ロータスといえば、第二次大戦終結から間もない1948年、コリン・チャップマンという若者が造り上げた小さなスペシャルに始まるイギリスのスポーツカーメーカー。その成長期の1950~60年代には超軽量設計を特徴とするスポーツカーやレーシングカーを数多く輩出したことによって、小型軽量でハンドリングに優れたクルマを生み出すブランドとして世界中のエンスージアストから認知され、マニアに熱く支持されてきた。

ロータスはこれまでの歴史のなかで何度かの転機を経てきたが、実は今また新しい転機を迎えている。

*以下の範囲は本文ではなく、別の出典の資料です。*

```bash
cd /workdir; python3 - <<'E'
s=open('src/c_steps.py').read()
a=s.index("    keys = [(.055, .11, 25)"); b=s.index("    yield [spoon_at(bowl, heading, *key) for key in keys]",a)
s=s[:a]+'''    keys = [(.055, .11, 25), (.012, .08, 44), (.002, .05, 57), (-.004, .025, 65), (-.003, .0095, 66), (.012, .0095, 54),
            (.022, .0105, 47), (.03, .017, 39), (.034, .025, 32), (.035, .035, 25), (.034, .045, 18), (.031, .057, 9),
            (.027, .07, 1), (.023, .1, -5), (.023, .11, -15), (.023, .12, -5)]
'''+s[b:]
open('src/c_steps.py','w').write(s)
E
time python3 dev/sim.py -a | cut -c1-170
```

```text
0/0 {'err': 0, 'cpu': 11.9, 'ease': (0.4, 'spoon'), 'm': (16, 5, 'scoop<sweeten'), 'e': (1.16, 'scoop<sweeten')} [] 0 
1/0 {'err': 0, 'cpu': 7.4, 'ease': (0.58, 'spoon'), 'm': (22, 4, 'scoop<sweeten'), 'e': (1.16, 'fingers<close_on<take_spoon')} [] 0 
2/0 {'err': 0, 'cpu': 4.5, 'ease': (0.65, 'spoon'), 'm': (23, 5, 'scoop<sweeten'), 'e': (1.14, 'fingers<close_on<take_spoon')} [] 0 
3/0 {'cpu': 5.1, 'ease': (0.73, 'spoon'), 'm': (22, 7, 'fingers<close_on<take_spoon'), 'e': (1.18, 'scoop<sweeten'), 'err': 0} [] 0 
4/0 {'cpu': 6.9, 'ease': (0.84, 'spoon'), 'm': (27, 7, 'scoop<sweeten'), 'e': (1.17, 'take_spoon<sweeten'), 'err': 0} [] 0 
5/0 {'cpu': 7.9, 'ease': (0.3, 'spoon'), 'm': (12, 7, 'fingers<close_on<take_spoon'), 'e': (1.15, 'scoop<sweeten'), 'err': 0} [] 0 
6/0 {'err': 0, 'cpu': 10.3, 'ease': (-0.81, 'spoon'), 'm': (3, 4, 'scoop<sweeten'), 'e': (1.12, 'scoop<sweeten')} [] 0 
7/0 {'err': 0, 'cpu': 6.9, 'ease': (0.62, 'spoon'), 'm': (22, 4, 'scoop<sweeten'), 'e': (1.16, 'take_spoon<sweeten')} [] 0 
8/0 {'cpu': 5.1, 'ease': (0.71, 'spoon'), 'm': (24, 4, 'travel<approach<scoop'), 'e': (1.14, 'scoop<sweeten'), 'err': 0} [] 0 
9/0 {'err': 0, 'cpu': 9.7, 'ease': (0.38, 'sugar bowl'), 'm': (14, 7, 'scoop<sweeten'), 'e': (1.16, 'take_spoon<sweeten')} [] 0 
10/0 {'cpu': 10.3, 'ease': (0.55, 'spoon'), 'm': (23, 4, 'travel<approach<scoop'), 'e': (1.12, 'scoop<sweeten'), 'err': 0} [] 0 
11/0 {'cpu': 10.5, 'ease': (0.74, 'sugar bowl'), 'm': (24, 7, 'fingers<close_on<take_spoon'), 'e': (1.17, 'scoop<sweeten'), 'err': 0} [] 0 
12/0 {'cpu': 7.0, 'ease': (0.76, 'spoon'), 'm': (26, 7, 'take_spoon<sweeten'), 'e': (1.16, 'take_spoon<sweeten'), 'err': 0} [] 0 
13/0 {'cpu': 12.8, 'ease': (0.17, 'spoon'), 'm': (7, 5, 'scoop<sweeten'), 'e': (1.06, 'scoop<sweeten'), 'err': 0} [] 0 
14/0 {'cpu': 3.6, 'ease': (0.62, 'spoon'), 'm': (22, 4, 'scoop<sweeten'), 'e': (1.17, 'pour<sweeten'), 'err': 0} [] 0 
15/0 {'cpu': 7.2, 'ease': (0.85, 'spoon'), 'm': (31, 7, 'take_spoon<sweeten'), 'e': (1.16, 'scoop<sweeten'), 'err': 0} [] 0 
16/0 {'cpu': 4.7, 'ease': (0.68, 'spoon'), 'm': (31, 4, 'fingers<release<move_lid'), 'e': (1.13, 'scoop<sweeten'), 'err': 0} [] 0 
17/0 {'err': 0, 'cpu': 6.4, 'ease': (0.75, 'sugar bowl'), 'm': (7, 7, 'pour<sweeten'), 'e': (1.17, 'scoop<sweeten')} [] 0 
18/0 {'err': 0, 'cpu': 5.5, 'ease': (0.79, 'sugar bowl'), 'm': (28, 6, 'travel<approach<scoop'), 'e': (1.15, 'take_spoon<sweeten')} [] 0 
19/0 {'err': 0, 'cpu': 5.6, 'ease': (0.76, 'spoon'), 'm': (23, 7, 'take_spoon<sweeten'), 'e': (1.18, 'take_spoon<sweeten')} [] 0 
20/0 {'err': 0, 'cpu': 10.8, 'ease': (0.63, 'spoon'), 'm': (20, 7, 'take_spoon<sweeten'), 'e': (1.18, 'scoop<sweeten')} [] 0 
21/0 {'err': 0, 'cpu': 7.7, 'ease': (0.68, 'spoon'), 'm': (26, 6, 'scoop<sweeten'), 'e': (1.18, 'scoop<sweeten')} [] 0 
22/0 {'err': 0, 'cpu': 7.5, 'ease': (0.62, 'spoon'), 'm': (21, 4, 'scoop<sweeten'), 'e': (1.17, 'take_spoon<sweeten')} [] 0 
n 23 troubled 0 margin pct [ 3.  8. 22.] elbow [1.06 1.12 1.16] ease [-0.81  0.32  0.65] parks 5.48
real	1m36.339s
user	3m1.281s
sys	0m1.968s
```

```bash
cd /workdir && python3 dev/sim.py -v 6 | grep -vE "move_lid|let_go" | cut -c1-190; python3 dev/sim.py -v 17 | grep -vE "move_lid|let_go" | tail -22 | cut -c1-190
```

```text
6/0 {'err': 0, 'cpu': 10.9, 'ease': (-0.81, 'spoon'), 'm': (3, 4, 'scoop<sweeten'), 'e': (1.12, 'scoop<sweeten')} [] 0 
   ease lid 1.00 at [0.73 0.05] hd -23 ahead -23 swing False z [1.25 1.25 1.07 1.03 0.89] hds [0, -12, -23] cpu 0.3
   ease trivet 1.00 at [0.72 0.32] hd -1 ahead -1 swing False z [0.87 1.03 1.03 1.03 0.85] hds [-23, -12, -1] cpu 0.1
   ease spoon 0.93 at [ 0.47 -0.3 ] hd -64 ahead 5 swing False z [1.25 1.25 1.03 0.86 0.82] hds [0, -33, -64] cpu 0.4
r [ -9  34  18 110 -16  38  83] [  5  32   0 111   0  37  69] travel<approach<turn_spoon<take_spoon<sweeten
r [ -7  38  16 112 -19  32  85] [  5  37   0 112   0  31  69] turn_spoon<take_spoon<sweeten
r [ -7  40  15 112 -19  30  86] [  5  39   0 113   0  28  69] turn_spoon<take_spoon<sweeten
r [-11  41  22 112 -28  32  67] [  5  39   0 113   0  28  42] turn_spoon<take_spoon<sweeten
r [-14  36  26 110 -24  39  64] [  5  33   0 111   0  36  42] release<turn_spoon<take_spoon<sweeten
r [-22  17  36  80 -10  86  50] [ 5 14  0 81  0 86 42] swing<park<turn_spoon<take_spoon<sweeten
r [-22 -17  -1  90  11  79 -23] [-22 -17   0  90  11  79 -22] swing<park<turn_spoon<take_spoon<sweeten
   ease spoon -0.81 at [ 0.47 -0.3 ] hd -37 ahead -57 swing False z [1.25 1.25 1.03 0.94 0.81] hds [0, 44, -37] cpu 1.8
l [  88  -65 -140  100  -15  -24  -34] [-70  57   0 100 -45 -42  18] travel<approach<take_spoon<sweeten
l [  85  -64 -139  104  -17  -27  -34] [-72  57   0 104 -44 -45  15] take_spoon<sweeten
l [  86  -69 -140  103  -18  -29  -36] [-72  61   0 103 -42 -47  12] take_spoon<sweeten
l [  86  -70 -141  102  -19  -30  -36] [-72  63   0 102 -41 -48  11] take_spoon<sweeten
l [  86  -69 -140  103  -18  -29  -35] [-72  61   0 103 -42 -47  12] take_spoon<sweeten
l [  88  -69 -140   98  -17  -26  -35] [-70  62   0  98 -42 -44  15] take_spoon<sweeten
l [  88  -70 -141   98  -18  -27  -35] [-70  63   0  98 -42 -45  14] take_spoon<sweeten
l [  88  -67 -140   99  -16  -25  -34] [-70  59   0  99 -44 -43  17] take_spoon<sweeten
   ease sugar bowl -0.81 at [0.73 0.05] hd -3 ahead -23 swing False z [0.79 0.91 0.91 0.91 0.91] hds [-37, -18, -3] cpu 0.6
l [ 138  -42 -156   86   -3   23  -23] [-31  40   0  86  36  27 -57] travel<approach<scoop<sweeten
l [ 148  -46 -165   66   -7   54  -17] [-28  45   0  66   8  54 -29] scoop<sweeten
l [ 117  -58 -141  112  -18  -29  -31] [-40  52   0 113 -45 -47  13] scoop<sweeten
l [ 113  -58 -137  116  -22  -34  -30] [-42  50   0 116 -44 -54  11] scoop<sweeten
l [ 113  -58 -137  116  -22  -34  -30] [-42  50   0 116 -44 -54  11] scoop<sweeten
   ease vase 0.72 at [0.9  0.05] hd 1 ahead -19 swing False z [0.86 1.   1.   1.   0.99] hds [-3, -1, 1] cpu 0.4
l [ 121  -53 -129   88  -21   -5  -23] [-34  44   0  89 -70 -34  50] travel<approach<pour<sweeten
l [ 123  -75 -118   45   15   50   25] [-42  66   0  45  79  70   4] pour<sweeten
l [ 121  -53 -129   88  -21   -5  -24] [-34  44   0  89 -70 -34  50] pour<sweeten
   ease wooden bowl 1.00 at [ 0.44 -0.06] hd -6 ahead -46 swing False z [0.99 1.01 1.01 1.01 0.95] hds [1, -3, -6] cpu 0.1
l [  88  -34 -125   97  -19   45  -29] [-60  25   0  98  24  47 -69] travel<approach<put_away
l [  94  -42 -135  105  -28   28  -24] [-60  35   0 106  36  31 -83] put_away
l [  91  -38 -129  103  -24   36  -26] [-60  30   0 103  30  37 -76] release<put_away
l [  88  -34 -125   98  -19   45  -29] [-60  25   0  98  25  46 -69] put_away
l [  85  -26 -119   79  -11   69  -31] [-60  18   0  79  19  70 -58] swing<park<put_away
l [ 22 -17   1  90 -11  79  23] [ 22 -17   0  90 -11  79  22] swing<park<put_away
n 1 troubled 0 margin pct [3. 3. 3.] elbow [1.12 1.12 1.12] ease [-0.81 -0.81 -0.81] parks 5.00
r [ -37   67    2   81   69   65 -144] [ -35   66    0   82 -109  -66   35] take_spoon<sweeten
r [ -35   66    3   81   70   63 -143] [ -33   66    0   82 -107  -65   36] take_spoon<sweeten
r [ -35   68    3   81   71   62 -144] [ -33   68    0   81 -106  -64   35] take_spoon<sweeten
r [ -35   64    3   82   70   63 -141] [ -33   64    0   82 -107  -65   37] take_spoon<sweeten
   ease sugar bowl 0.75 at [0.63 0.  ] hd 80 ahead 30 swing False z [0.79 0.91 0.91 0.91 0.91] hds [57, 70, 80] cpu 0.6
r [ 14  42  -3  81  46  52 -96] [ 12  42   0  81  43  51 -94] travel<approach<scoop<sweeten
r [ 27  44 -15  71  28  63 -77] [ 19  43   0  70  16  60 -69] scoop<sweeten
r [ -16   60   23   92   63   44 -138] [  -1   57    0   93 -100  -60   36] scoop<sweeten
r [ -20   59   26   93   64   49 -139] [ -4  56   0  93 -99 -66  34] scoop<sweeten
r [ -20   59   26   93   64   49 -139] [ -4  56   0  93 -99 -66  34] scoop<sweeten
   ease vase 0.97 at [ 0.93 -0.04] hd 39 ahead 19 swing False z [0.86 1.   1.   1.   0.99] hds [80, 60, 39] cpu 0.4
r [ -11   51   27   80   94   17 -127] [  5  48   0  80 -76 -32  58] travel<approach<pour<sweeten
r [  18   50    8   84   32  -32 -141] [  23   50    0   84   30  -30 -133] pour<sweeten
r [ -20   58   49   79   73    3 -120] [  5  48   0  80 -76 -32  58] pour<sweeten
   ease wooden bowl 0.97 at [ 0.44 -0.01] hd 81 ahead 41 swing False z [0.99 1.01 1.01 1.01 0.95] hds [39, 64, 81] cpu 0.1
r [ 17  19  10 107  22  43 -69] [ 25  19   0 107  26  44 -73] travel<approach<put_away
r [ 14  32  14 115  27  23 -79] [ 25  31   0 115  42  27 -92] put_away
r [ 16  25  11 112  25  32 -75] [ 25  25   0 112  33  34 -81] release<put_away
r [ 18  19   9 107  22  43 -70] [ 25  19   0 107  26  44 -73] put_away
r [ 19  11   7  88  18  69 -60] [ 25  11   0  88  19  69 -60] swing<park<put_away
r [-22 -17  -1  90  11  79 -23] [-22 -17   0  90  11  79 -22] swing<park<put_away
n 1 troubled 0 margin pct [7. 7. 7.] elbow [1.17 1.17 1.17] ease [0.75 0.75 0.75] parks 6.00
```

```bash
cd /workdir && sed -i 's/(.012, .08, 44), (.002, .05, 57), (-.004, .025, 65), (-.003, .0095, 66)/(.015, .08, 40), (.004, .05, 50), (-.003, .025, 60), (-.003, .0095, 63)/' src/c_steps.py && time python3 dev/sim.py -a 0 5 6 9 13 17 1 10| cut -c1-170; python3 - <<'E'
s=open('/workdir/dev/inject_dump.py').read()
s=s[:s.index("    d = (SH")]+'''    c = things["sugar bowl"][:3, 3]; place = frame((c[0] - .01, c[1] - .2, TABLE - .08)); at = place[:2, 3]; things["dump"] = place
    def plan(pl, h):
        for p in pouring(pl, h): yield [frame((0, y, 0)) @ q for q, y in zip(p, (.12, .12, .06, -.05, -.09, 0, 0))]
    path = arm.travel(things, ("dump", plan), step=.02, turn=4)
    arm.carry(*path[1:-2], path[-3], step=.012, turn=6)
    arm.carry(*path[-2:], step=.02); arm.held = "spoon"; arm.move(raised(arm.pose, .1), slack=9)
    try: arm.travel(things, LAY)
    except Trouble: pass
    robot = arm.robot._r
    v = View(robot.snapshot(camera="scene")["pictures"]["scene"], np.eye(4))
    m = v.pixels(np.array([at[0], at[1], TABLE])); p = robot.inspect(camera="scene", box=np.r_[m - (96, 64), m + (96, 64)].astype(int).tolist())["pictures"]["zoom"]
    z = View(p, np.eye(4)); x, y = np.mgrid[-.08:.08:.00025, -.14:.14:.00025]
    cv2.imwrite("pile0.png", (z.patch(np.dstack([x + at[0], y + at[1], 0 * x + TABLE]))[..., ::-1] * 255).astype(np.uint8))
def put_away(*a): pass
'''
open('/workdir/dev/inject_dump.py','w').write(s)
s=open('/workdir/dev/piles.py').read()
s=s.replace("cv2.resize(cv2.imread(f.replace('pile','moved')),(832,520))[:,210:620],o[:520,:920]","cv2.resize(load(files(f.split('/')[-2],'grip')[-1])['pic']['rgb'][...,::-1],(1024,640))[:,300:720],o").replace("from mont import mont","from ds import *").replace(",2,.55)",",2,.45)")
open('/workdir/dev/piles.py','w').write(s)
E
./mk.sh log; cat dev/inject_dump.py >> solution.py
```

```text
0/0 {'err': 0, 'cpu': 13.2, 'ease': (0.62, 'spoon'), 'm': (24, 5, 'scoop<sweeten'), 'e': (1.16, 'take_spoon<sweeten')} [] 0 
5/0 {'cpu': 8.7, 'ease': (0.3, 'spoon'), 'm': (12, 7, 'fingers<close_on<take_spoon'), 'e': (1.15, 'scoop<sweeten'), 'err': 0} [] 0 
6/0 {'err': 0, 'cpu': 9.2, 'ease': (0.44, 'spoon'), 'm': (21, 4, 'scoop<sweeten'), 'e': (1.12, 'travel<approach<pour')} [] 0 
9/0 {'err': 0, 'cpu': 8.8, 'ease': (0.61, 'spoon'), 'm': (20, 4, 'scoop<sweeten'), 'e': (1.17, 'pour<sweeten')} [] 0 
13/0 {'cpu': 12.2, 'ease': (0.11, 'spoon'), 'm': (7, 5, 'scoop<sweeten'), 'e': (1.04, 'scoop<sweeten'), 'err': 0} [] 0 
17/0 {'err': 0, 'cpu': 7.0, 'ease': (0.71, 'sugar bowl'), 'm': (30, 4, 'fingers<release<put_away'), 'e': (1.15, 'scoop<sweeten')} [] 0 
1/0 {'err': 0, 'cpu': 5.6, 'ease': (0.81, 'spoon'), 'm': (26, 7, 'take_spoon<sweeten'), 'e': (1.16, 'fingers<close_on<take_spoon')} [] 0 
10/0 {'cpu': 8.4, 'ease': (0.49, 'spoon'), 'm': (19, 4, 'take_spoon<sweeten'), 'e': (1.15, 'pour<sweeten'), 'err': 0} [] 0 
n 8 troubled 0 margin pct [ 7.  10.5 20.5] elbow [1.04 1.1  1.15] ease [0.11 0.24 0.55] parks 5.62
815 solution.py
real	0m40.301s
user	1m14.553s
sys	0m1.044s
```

1995年以来、マレーシアのプロトンがスポンサーであることに変わりはないが、2009年にフェラーリから新しいCEOとチーフデザイナーを迎え入れ、去年のパリサロンにこれまでのロータスより大きいサイズのコンセプトカーを5台も出展、それらすべての実車を2015年までに市販に移すという大胆な計画を公表した。

つまり今のロータスは、チャップマンが築いた小型軽量で先鋭的なスポーツカーを生み出すエンスージアスト向けのスペシャルなメーカーというスタイルから、高性能で高価なスポーツカーを富裕層に向けて送り出すフェラーリやアストンマーティンのようなブランドへと、大きく変身しようとしているわけだ。

 

そういう新たなる野望に燃えた現行ロータスから、従来型で最も上級のモデルである3.5リッターV6ミドエンジンのエヴォーラに、2つのバリエーションが追加された。1970年代半ばに発表され、90年代初頭まで生き残った2代目エリート/エクラ/エクセルのAT仕様以来およそ20年ぶりの2ペダルロータスとなる「エヴォーラIPS」と、MTの高性能版「エヴォーラS」がそれである。